Variable Rate Shading, for instance, allows developers to spend fewer processing resources on areas of the image that aren’t as important, while a denoiser should make for cleaner ray-traced lighting. It also has something called ‘Super Resolution,’ which appears to be the company’s analog for Nvidia’s DLSS upscaling technology.

AMD also has a subtler advantage: its technology is used in the PS5 and Xbox Series. That should give the company a leg-up on cross-platform titles.

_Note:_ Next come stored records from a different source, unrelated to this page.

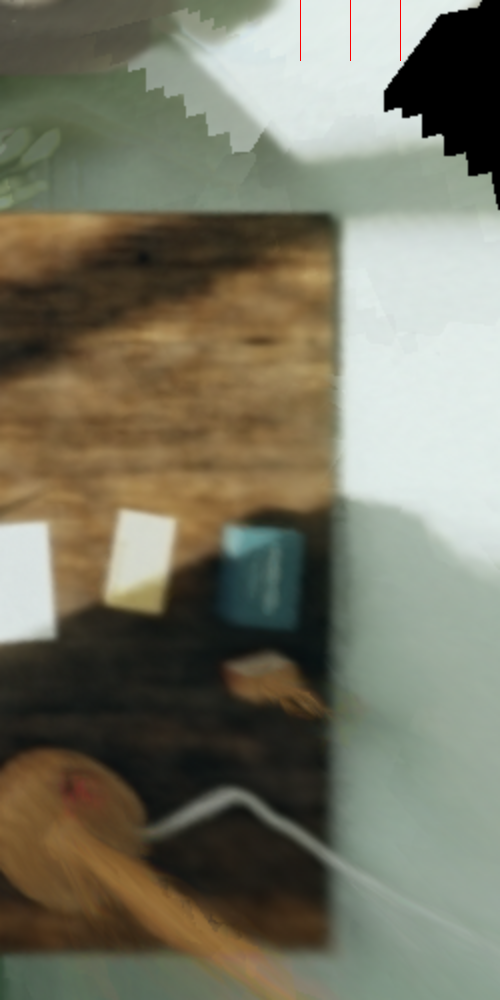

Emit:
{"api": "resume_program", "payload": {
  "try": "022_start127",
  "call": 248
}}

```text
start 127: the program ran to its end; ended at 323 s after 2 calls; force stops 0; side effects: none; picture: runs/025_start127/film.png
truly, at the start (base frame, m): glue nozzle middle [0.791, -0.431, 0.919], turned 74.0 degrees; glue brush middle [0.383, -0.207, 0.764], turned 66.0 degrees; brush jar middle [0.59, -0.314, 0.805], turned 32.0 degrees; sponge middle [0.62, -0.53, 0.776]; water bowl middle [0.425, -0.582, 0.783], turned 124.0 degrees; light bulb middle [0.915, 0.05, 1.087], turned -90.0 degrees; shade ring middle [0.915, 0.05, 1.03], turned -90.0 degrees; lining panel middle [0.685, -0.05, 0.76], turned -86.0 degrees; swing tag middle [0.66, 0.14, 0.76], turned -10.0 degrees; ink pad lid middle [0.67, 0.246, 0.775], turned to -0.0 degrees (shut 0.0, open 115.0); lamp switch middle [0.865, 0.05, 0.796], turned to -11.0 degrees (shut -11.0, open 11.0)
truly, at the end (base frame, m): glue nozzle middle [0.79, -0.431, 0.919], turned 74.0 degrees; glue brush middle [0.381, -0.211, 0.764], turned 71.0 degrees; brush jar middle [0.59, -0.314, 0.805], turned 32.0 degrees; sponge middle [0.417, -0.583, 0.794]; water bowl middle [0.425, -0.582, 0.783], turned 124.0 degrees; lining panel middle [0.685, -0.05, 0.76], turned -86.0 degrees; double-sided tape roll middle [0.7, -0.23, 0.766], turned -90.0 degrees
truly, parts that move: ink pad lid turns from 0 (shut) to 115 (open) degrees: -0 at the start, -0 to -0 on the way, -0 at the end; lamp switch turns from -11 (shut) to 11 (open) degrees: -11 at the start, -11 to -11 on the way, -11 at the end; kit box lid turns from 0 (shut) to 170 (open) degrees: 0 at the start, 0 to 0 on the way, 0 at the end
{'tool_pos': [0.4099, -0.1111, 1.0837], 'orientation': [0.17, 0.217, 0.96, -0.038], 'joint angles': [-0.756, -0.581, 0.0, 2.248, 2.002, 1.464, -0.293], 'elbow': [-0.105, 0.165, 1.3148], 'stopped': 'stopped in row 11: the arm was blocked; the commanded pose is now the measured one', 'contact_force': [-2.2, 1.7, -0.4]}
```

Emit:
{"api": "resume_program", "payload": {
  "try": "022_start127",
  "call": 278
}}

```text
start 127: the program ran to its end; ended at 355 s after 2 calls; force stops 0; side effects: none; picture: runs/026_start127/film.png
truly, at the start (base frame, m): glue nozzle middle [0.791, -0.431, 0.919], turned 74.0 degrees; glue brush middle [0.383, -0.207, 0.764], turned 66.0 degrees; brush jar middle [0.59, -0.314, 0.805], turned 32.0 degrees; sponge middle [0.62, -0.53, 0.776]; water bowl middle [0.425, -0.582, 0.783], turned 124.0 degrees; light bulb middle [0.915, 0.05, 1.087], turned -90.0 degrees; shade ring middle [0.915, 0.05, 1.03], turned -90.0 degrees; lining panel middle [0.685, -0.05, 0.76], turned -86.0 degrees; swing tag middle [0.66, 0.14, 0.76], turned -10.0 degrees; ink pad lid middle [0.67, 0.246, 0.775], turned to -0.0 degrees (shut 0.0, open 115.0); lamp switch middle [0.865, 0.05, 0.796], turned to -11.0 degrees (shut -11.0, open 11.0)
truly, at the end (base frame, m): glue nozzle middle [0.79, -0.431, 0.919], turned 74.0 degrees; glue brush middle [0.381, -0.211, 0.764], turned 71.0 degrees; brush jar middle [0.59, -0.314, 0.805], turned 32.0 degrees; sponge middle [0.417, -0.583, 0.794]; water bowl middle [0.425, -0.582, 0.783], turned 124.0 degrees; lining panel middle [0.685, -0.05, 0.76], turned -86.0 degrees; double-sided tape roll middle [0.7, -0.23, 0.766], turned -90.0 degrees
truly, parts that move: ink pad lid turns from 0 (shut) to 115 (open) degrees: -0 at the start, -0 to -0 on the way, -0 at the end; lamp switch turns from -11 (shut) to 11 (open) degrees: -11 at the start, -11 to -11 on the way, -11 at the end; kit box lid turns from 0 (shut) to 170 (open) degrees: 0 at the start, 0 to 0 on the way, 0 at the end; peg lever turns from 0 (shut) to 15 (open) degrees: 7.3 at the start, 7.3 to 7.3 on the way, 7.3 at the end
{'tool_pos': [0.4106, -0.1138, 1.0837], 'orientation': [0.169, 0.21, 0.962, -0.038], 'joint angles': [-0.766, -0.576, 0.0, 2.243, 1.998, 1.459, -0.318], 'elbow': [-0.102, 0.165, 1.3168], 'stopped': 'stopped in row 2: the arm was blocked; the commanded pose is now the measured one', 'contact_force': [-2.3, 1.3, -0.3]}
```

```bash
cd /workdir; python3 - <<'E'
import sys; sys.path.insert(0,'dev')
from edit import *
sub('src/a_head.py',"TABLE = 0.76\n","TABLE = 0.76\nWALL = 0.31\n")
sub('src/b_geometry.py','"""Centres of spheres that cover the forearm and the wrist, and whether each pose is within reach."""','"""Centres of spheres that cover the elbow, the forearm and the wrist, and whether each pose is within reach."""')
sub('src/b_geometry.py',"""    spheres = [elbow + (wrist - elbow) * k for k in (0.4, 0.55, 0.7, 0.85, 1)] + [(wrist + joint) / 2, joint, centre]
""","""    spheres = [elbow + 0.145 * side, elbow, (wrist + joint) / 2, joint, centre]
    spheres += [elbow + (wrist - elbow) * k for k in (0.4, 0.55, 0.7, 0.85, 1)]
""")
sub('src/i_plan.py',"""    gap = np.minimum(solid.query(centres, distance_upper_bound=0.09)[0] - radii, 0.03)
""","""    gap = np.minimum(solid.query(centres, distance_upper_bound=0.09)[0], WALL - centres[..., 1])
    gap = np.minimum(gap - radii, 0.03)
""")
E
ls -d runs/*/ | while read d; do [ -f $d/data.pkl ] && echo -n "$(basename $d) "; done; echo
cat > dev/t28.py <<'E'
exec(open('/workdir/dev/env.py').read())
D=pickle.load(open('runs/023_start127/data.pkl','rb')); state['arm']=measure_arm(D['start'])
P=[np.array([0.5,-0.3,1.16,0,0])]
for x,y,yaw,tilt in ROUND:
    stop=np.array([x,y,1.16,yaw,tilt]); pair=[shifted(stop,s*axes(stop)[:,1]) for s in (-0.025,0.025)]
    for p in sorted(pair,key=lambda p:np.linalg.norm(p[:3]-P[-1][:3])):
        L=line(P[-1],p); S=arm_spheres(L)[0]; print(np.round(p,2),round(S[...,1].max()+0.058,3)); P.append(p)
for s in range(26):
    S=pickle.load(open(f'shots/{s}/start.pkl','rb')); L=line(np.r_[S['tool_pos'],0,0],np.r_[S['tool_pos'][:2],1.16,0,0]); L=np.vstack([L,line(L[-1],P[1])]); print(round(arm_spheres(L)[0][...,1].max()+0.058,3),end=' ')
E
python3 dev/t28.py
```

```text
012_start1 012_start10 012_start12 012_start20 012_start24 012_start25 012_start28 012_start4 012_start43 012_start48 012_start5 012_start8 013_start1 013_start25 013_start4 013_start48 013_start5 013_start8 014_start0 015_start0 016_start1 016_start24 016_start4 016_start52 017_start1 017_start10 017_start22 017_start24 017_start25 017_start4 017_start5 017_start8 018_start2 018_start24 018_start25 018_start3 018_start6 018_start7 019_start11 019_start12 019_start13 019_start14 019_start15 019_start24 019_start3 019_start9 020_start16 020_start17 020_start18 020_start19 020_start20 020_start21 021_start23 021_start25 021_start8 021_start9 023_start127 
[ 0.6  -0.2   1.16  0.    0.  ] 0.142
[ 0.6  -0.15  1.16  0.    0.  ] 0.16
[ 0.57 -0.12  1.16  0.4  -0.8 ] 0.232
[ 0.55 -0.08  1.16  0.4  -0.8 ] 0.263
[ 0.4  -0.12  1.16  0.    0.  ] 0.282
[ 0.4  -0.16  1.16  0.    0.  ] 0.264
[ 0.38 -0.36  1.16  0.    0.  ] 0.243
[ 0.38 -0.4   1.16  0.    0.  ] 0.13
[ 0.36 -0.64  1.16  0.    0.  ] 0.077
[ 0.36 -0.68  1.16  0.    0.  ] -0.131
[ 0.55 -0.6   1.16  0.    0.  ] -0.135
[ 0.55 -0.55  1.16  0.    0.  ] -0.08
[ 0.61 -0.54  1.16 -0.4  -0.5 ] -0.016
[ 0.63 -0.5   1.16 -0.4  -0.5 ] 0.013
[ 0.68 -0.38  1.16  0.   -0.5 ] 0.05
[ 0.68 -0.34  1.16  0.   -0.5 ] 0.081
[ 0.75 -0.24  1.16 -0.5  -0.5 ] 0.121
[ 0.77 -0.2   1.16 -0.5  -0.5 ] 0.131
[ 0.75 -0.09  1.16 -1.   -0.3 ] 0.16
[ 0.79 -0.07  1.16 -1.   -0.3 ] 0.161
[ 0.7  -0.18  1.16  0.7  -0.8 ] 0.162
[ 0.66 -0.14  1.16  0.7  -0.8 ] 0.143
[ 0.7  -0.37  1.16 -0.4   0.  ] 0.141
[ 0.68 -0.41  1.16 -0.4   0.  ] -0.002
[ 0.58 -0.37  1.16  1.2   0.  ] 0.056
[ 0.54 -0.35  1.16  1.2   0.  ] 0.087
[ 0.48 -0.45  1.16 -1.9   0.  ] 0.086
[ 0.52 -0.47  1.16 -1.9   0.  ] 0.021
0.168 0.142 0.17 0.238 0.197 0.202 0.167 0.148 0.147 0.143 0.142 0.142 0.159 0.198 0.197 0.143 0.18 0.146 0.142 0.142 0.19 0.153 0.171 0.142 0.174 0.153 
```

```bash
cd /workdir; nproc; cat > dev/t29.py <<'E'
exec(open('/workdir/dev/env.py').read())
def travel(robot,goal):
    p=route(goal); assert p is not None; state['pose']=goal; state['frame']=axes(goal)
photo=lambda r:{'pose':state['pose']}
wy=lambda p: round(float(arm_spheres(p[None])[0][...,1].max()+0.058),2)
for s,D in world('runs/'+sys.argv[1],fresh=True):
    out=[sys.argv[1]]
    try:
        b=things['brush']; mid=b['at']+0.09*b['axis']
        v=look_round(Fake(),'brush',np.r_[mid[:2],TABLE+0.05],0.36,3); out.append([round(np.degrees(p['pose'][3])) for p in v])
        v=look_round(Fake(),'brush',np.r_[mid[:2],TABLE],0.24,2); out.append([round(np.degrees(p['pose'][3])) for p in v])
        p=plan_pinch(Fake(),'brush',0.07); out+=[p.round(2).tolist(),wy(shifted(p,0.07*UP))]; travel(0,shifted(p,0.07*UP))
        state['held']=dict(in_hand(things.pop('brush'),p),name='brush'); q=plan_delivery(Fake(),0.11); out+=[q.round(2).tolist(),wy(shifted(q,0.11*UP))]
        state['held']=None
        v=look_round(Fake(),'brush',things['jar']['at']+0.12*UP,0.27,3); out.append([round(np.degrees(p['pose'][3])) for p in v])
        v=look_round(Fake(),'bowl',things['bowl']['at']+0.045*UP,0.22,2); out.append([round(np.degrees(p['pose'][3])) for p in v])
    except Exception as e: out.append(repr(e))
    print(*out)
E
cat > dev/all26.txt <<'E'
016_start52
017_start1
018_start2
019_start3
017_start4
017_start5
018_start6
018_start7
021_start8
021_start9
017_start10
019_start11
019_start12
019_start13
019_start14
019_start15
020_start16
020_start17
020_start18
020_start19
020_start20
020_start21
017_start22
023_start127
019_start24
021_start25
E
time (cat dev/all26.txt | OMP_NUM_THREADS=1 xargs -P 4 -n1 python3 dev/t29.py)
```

Here are some slides AMD provided comparing its cards against Nvidia’s. Its likely AMD chose games where its cards will be more performant, but its impressive to see the cards go toe-to-toe nonetheless. Here’s the RX 6800 against the RTX 2080 Ti, which is roughly equivalent to the RTX 3070:

Here’s how the RX 6800 XT compares to the RTX 3080. In this chart, AMD also shows off something called ‘smart access memory,’ a proprietary technology to allow computers running the latest Ryzen processors to directly access the GPUs memory:

And lastly, here’s the RX 6900 compared to the RTX 3090:

It’s the first time in a long time that team red has had flagship graphics cards that appear to be fully on par with Nvidia’s — while apparently drawing less power too.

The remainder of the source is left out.